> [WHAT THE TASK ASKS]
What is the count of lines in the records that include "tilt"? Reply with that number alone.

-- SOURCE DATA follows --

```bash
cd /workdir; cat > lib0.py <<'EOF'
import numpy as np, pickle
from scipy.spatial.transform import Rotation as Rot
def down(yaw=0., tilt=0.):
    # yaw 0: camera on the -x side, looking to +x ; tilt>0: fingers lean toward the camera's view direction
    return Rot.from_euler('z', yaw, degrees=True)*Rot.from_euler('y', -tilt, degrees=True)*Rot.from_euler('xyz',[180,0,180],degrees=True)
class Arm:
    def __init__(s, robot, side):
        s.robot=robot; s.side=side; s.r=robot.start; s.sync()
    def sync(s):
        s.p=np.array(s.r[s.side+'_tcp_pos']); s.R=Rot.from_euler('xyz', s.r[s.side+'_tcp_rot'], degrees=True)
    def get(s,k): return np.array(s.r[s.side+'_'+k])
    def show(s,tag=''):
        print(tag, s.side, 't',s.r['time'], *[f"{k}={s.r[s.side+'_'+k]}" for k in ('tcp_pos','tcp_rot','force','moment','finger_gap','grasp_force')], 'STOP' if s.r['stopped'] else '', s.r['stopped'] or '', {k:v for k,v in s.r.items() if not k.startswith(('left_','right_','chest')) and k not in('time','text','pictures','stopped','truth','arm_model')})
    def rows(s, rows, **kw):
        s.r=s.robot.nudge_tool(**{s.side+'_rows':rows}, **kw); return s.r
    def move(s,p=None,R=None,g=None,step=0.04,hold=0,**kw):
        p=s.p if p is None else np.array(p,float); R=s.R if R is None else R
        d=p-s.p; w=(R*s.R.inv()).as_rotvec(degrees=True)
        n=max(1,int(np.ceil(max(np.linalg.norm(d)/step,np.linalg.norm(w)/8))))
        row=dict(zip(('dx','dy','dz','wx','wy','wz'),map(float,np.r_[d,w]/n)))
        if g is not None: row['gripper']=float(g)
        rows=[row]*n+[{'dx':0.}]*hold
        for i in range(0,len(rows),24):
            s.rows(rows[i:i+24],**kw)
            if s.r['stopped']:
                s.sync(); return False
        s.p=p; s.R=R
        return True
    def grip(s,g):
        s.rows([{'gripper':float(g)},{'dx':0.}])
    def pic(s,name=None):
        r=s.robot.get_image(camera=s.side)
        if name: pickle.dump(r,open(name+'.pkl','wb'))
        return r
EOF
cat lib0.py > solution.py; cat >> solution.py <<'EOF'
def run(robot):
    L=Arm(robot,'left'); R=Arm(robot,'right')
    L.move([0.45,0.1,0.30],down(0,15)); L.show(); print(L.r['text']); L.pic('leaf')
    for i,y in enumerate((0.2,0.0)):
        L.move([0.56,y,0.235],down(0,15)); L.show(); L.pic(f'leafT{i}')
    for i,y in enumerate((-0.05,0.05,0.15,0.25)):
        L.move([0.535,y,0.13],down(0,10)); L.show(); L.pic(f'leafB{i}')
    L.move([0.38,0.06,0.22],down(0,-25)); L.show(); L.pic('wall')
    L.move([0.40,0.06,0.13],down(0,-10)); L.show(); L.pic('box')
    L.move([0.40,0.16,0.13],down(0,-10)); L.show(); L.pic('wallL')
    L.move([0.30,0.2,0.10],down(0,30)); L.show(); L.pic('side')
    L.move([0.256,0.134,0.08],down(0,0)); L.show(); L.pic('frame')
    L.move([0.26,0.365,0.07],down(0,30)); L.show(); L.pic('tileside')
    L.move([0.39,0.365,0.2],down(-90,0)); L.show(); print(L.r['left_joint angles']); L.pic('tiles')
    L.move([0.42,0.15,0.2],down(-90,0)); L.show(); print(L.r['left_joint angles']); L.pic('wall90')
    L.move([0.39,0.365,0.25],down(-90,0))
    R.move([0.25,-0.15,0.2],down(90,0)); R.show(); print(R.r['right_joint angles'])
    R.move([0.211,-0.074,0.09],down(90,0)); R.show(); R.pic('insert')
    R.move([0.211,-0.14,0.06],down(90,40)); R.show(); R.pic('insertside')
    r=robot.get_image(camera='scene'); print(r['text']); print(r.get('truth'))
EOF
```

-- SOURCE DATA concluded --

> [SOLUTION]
3